きっと、クララが見た景色がそのまま再現されている。
「前世というものは、誰でもあるのです。クララもガルヴァーニにもラプラスにも、もちろん、ディランにも」
クララは自嘲するように笑う。
「クララはあまりにも自我がないので、前世の存在であるわたくしがここを管理しています」
「クララは前世の存在を知っているのですか?」
「いいえ。基本的に、前世は思い出すことはありません。なぜなら、前世とは今現在の通過点でしかないからです。魂が新たな人生を歩むのに、前の記憶は必要ない」
「……それは、私が前世を思い出したことに意味があるということでしょうか」
「そうですね。意味はあります。貴女の魂が思い出すことを選んだのです」
まっすぐこちらを見つめるクララの視線に、私はそらすことが出来なかった。
「クララの前世は、初代王妃です」
「……えっ?」
「前の名はクラーラ・ティーン。もう捨てた名前ですけれど」
「クラーラ・ティーン」
それは、間違いなくこの国の初代王妃。ヴェルメリオ国王の正妻であった女性の名である。
慌ててその場に平伏した。肖像画とは違うから全く気付かなかった。やはり絵ではあてにならない。
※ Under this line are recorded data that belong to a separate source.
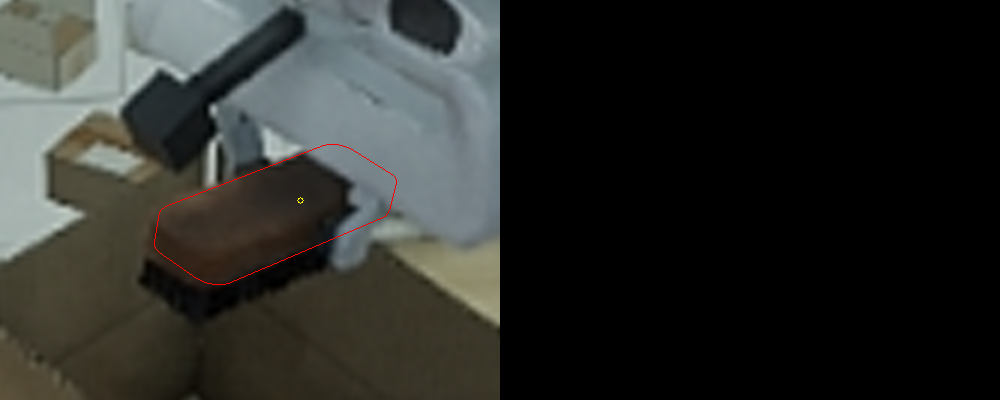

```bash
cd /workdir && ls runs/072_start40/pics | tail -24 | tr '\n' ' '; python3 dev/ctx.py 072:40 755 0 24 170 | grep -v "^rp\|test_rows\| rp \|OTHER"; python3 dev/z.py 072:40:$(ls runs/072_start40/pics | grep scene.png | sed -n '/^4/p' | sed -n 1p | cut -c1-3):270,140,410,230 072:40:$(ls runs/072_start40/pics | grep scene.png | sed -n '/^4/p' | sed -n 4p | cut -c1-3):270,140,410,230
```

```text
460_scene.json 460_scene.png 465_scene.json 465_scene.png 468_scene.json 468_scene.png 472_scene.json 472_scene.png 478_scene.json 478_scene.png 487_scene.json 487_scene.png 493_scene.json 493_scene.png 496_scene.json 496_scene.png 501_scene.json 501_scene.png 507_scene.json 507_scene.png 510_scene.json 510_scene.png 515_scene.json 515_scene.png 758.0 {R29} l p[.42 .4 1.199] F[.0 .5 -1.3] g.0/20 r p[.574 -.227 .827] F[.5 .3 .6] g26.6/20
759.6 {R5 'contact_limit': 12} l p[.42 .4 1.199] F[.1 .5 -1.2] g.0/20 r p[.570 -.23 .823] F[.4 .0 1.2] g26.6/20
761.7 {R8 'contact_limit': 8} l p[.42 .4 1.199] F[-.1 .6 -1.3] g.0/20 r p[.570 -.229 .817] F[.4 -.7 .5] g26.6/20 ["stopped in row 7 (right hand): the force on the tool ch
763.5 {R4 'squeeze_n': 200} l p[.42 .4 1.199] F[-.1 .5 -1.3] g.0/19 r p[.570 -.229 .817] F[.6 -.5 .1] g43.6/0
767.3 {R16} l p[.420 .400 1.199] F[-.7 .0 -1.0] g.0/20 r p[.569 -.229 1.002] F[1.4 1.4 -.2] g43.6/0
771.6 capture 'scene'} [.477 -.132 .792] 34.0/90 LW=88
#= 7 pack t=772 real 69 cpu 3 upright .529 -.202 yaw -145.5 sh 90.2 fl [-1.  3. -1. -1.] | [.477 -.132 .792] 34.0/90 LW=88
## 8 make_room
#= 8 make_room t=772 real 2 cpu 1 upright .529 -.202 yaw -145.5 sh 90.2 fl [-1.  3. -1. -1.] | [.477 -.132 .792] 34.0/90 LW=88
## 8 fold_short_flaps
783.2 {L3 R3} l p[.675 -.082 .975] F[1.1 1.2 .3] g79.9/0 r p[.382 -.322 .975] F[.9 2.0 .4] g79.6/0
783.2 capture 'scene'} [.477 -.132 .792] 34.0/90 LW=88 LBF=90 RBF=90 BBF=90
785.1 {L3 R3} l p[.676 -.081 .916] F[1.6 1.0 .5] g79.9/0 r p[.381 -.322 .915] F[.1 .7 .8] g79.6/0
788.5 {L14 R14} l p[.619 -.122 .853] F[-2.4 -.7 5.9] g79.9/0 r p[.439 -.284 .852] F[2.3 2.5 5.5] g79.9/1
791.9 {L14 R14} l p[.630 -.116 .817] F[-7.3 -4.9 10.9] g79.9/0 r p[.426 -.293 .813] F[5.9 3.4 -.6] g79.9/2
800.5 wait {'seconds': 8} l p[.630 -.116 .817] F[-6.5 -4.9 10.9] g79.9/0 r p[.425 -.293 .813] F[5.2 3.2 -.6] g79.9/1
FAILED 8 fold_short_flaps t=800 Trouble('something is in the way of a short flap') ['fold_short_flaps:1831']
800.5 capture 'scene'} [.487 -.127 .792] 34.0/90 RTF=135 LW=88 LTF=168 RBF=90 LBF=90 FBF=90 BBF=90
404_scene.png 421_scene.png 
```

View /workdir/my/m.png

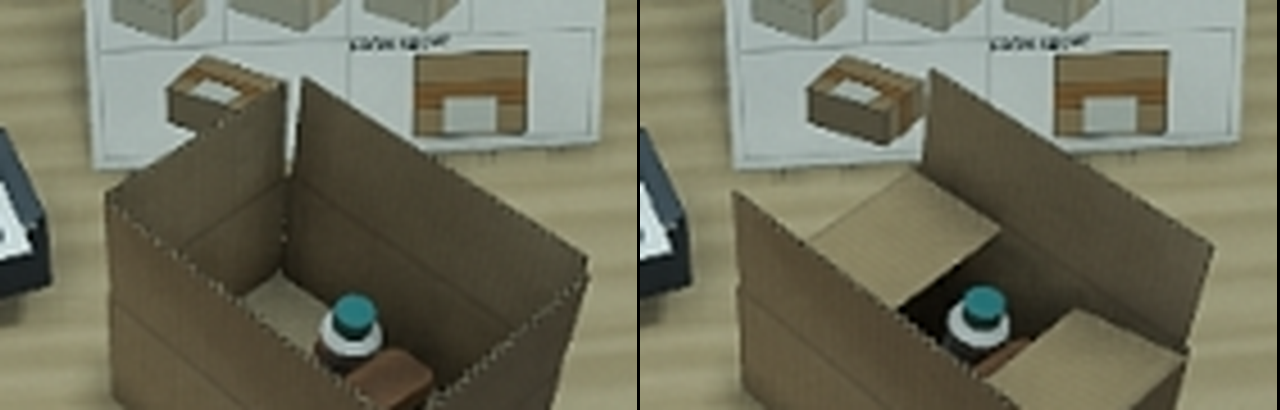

「クラーラは死んだのですから、そう畏まらないで。今はただのクララです」
「いえ、いえ。偉大なる国母に祝福を」
頭を下げたままの私に、彼女は困ったように笑う。
「お願いです。このままでは貴女と話せません。どうか顔を上げて」
「王妃陛下のご尊顔を拝せること、恐悦至極に存じます」
王族への最上級の敬意を示す。
初代王妃であれば、たとえ亡くなったとしても陛下でいいだろう。
「重要なのは、わたくしの前世ではないです。ガルヴァーニと、ラプラス、そしてディランのことです」
「ラプラス……?」
ディラン様とガルヴァーニのことなら分かる。だけど、ラプラスはもう魂を取り込まれてしまった人物だ。
「ベルティーア様、なぜ、ラプラスは魔法が使え、ガルヴァーニに適応することができたのでしょう?」
「……それは、彼がガルヴァーニの子孫だからでは?」
「それも理由の一つです。ですが、魔法というものは血筋、そして魂と深い関係があります。ディランが先祖返りと言われるように前世の因果と強く結び付いているのです。わたくしも前世は王族の端くれですから、魔法を使えました。その影響か、クララは魔力とまではいきませんが、先天的に不思議な力を宿しています」
つまり、前世と血筋、この二つがそろえば魔力持ちとして最強ということだ。クララは今世では王族の血筋ではなかったから、魔法は使えない。逆に、血筋と魂、その二つを持つのがディラン様なのだろう。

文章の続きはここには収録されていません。